The re-teaming of mega giants Cruise and Spielberg is always a monumental
event, and there's no denying that Spielberg's take on H.G. Wells' War of
the Worlds is one of the most anticipated events in the summer. Pair them up
for an even bigger press confererence, and, well, you get the picture. The
pair spoke to a packed press conference in New York:
Question: Mr. Spielberg, prior to ET you began a script for a scary alien invasion
movie that you sort of turned around and made a happy alien invasion movie.
At the time you said you didn't want to make a scary any more. What's
changed since then and did any elements of that film - which I think was
about a family during an alien invasion also - make it into War of the
Worlds?
Steven Spielberg: There wasn't anything hugely changed in my live that made me do a scary
alien movie. Maybe it was just the idea that everybody over the years said
here was the guy who can't make a scary alien movie that goaded me into
thinking why can't I try my hand at the kind of film that Ridley Scott made
when he made the first "Alien" which is one of my favorite scary science
fiction movies. It's just something that I always wanted to do. We've talked
about this for a couple of years when we were looking for another project to
do together. I told Tom that I wanted to do this book since I read it in
college before I was even a filmmaker. I wanted to do some version of it at
some point.
Tom Cruise: So you went from ET phone home to ET gone gangsta.

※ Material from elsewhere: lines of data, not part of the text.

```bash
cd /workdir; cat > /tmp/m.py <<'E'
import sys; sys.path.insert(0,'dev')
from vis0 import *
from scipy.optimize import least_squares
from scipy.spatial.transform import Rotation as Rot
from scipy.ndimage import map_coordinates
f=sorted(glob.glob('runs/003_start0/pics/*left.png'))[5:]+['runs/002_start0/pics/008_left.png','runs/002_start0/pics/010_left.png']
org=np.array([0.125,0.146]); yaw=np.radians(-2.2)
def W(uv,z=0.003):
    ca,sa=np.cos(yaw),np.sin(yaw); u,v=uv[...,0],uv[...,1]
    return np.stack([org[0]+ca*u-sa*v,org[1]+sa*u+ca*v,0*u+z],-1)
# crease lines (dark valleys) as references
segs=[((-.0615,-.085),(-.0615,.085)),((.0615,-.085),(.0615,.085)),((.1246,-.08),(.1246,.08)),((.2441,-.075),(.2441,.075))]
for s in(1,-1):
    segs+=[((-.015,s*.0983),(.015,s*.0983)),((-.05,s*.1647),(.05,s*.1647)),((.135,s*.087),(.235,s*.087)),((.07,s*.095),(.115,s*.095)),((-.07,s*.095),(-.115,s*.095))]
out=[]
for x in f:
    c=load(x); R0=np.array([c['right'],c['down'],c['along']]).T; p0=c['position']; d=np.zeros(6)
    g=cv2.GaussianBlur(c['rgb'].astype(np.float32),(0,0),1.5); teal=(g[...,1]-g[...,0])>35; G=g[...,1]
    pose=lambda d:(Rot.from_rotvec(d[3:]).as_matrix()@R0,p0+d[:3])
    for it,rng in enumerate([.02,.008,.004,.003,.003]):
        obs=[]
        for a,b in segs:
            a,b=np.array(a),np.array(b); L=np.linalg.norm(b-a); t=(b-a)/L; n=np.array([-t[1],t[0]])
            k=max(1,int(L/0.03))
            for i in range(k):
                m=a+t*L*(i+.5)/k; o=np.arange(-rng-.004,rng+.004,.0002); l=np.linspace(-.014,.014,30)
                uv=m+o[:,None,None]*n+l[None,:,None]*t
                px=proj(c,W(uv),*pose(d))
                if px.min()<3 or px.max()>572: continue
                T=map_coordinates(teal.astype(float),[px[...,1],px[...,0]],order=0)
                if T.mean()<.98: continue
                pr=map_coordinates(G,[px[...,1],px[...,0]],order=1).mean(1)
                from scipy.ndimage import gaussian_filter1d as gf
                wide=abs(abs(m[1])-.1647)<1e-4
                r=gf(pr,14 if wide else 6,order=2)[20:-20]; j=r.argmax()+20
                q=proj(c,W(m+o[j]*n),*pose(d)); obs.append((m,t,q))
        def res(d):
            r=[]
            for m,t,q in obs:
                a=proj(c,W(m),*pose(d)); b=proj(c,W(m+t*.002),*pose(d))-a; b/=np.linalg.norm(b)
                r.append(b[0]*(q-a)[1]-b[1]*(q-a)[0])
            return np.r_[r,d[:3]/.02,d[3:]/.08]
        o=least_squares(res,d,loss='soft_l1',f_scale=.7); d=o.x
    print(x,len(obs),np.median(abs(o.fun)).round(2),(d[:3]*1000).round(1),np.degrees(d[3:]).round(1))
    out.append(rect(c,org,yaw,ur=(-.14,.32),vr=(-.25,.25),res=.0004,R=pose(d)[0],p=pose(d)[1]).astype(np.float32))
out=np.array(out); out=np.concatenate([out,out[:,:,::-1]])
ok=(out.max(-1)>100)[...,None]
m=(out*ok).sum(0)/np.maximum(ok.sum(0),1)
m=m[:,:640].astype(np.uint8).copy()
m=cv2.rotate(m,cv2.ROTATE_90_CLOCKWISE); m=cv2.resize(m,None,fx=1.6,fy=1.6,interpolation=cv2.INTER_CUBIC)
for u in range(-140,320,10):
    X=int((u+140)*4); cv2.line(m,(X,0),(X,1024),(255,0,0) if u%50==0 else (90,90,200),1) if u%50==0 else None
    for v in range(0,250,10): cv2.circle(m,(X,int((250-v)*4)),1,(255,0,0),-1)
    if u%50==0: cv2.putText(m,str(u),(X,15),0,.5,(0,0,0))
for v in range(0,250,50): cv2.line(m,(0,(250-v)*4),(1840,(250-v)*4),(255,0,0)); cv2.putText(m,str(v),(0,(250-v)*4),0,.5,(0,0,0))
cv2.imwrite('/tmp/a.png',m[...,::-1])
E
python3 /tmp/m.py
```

Steven Spielberg: So no, there wasn't a conscious thing. It's just a great story. It's a
great piece of 19th Century classic literature. It began the entire
revolution in science fiction and fantasy, in my opinion - Jules Verne and H
G. Wells. And it was something that I really respected the first film in
1953-54 and I just wanted to make a version that was a little darker and a
littler closer to the original.
Question: Did any of the elements from that film from before ET, I think it was
called Night Skies, make it into this movie?
Steven Spielberg: No. Nothing from Night Skies was used in this film.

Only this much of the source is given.